Projet Philomène #1 : Philomène Prost

Parti d’une remarque sur les réseaux sociaux (« on a tous une mémé Philomène »), le projet a pris corps : les descendants des « mémés Philomène » ont alors rédigés des billets racontant leur(s) Philomène(s). 
Sainte Philomène a été « mise à la mode » par le curé de St Jean d’Ars (Ain) en 1837 ; pour en savoir plus sur la sainte, voir ici grâce à l'article d'Antequam. Pour retrouver tous les billets des « mémés Philomène » écrits par les généablogueurs, cliquez ici ou ici pour les situer sur la timeline.
Dans mon arbre je compte deux Philomène, nées dans l’Ain aux XIX et XXème siècle : voici la première (qui est aussi la grand-mère de la Philomène #2).


Les trois enfants sont  là : Joseph (54 ans), Marie Félicie (47 ans) et Marie Virginie (42 ans). Ils trient les vêtements, les effets, les papiers. Philomène Prost, leur mère, a été mise en terre ce matin.

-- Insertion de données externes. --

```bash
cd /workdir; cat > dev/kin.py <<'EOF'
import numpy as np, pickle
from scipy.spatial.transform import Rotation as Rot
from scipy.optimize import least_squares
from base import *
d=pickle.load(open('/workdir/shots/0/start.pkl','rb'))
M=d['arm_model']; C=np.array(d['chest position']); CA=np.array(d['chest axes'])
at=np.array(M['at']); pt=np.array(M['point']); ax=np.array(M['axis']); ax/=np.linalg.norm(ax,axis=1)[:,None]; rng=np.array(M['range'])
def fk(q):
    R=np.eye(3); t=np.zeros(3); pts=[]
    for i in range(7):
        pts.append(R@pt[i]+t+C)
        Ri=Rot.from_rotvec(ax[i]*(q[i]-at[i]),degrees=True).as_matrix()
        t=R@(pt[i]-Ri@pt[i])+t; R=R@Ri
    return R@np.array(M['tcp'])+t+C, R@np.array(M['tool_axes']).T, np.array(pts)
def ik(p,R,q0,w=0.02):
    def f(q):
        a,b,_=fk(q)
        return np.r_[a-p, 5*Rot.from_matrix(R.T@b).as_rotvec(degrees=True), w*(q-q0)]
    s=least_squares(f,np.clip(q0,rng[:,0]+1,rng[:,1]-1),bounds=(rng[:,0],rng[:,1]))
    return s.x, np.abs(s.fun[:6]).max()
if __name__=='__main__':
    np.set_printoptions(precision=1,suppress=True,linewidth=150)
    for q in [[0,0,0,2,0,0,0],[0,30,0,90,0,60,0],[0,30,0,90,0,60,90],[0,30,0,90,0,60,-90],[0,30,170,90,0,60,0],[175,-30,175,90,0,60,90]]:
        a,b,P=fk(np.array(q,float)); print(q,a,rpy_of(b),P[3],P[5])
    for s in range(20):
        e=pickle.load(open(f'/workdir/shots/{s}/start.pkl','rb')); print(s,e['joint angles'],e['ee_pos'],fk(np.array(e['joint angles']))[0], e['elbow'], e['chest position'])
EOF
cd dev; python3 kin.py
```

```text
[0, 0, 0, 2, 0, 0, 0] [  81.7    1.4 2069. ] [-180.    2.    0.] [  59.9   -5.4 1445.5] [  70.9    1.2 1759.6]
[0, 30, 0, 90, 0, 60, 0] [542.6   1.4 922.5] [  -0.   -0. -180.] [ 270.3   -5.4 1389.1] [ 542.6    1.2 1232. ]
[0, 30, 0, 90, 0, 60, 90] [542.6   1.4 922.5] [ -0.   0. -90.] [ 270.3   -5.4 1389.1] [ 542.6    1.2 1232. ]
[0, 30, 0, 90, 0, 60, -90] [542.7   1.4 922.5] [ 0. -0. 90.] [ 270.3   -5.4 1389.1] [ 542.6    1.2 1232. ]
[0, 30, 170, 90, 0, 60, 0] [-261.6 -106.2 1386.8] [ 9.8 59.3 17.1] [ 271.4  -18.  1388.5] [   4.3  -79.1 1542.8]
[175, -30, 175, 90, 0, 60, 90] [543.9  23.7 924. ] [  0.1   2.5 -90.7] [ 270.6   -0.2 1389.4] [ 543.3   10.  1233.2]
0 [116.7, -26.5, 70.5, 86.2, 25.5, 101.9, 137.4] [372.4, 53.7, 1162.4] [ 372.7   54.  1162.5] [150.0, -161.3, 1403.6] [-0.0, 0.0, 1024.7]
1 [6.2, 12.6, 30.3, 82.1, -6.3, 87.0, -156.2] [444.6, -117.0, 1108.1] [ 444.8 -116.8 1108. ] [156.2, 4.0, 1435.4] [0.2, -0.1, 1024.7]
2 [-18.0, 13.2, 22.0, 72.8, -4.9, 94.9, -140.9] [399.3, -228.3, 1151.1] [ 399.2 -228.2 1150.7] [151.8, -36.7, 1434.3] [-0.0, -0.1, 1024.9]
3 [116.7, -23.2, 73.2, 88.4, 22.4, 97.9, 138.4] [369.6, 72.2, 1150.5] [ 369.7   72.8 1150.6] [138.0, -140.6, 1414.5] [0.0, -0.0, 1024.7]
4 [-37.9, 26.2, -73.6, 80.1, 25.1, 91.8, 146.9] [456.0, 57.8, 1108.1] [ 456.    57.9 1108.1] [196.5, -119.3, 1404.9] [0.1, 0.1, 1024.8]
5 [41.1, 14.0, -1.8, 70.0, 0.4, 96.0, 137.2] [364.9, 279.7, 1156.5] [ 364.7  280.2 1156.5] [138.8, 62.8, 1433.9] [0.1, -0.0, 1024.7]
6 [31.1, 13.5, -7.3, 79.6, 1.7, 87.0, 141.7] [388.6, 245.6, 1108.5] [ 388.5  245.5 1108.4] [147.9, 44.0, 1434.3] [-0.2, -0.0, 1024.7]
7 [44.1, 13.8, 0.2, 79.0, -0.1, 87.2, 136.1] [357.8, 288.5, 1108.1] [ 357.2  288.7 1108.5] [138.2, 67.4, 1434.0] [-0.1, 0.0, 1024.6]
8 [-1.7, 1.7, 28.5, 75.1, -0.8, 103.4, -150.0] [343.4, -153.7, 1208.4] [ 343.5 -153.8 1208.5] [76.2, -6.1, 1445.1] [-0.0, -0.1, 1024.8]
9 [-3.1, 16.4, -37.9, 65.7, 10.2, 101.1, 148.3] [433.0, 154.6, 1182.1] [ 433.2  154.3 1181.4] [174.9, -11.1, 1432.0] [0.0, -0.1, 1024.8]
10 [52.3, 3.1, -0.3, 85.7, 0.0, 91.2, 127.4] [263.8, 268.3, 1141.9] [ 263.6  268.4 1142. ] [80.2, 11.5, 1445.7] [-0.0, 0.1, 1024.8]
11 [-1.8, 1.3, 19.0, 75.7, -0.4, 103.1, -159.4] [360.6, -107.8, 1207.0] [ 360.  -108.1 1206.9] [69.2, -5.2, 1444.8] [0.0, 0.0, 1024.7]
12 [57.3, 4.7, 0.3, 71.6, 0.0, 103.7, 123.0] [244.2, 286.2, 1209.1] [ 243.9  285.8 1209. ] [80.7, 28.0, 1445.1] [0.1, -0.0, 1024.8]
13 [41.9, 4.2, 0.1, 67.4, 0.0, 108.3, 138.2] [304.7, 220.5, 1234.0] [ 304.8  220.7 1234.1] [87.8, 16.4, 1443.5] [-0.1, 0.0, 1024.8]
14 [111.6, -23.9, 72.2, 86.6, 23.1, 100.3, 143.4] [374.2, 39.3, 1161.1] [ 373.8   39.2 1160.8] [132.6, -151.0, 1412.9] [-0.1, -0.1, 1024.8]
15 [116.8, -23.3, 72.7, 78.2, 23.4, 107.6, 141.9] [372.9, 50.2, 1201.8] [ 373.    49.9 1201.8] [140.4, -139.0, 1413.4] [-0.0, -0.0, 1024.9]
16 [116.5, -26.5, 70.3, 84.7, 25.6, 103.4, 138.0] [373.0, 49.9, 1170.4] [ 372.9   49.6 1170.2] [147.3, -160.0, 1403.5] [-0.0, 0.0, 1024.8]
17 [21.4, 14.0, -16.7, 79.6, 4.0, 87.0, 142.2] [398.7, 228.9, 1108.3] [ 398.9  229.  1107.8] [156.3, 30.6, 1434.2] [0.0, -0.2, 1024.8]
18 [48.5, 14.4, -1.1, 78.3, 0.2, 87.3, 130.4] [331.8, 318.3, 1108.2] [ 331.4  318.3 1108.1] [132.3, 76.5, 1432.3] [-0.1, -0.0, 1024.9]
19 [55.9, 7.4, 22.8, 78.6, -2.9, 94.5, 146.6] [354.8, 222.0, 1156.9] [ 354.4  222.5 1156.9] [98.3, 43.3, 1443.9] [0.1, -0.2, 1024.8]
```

Un dialogue commence entre les trois « grands enfants » de la disparue :
- Quelle longue vie elle a eue : elle a quand même vécu 85 ans !  Je n’ai pas eu connaissance d’un membre de notre famille qui ait vécu aussi longtemps.
- En tout cas, elle fait sûrement partie des records, c’est sûr !
- Vous avez remarqué : papa et maman sont décédés le même jour, un 14 septembre, à 30 ans d’intervalle !
- Dire qu’elle est restée veuve pendant toutes ces années.
- Je n’avais que 12 ans quand papa est mort, fait remarquer Marie Virginie, la plus jeune. C’est curieux qu’elle ne se soit jamais remariée.
- Elle a été tellement affligée de son décès, qu’elle n’a pas eu la force d’aller le déclarer à la mairie : c’est notre oncle qui s’en est chargé.
- Oui, mais j’étais là, ajoute Joseph Hippolyte, l’aîné, et je me rappelle que le maire l’a qualifiée de « dame » dans cet acte.
- Tiens !
- Qu’est-ce que tu as trouvé ?
- Des vieux papiers : ici il y est mentionné une vente, en 1888 pour 726 francs, et deux acquisitions, datées de 1898 et 1909, pour une valeur de 615 francs, soit au total 1 071 francs.
- Tu sais à quoi ça correspond ?
- Non, pas vraiment. Il n’y a pas de détail ici.
- Oh ! Son acte de naissance : vous saviez qu’en fait elle s’appelait Marie Philomène ?
- Vraiment ? Mais on ne l’appelait que Philomène pourtant ! Je me rappelle même l’agent recenseur, lorsqu’il venait à la maison, il inscrivait bien « Philomène » seulement, et puis après la mort de papa c’était « Philomène veuve Gros [de son nom d’épouse], cultivatrice, chef de ménage ».
- C’est vrai !
- Elle a été aussi tisseuse et même ouvrière en soie, le saviez-vous ?
- Je ne sais pas pourquoi elle s’est mariée aussi tard : en février 1873 elle avait déjà 29 ans. Ce n’est pas tout jeune…
- Bah !moi aussi je me suis mariée à cet âge, réplique Marie Félicie !
- Oups ! ben moi, je n’avais que 24 ans… complète Marie Virginie.
- Elle attendait peut-être le retour de papa : souvenez-vous, pendant la campagne de 1870, il avait été fait prisonnier à Sedan, avec le 79e régiment de ligne où il était affecté. Il est resté 8 mois en captivité ! Le temps qu’il revienne, qu’il soit officiellement démobilisé et que le mariage soit conclu entre les familles, ça prend du temps.
- Je ne trouve pas de contrat de mariage dans ses papiers : je crois qu’il n’en n’a pas été fait.
- Oh ! Regardez : maman a signé son acte de mariage mais elle a inversé deux lettres : « Phiolmene » au lieu de « Philomène » !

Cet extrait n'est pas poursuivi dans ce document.